Vedat karısına şiddet uygulayan, onu bir eve hapseden bir zorba. Bir erkek olarak anlayabildiğiniz bir adam mı?

- Vedat'ı hiç kimse anlamak zorunda değil ama ben anlamak zorundayım. Onun motivasyonunu, hareket tarzını, kendi içindeki haklılığını ve haksızlığını tanımam, tanımlamam gerekiyor. Amiyane tabirle şöyle söyleyeyim; Vedat öyle bir karakter ki, yatacak yeri yok! Ama ben ona içimde yatacak bir yer vermek zorundayım. Çünkü ne olursa olsun, onun dünyasında onu haklı görmek, onun gerçekliğini yaşamak zorundayım. Bu aslında korkunç bir şey. Bu kötülüğün de kapısını açan bir şey! Vedat da tüm eylemlerinde kendisine son derece hak veriyor, kendini haklı buluyor. Dışarıdan baktığımızda kesinlikle onaylanabilir ve kabul edilebilir değil bu davranışlar. Oğluyla karısı ona canavar diyor, gerçekten canavar! Ama kendine göre amaları var, kendi cehennemi var, o cehennemden çıkamayan biri ve sürekli yanıyor. Acı ve karanlık içinde.

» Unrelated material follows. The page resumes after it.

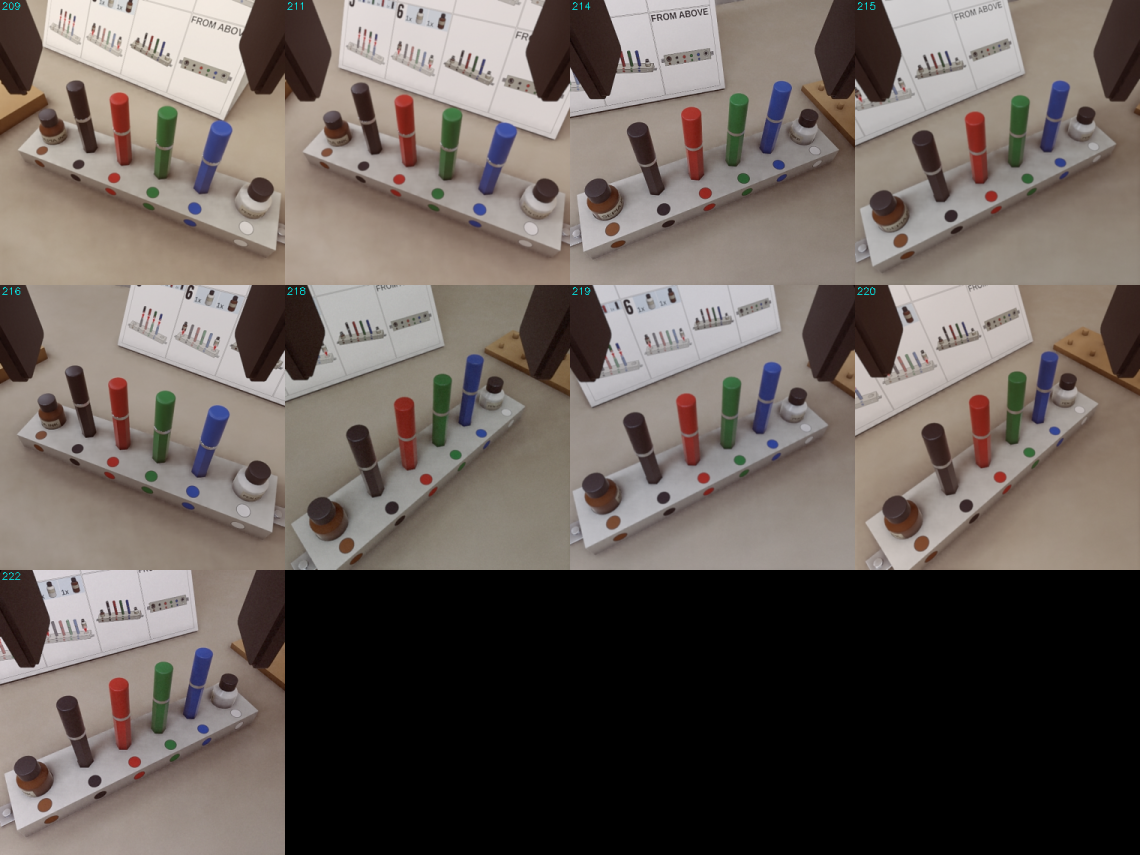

Dayak sahnelerinde nasıl hissettiniz kendinizi? Bu bir sevişme ya da öpüşme sahnesinden daha zor sanki...

- Şunu söylemem gerekiyor; İrem'e gerçekten vurmuyorum. Bir kere herkes bunu bilsin! Ben İrem'e nasıl vurabilirim? Ama o zaten role çok iyi hazırlanmış. Bizim işimizde şöyle bir detay var; bir kralı oynayamazsın etrafındaki oyuncular seni kral yapar! Benim şiddeti bu kadar başarılı uygulayabilmemde, İrem'in payı büyük. Elbette profesyoneliz ve oynadığımız şeye kendimizi kaptırmıyoruz ama bu sahnelerden sonra, insan yine de kötü oluyor. Hiç unutmuyorum, bir sahneden sonra İrem gerçekten ağlamaya başladı ve durduramadı kendini. Yanına gittim. Üzülüyorum böyle olunca ama dedi ki, "Kendime ağlamıyorum, bu durumu gerçekten yaşayan kadınlar var Mehmet Ali." Gerçekten var!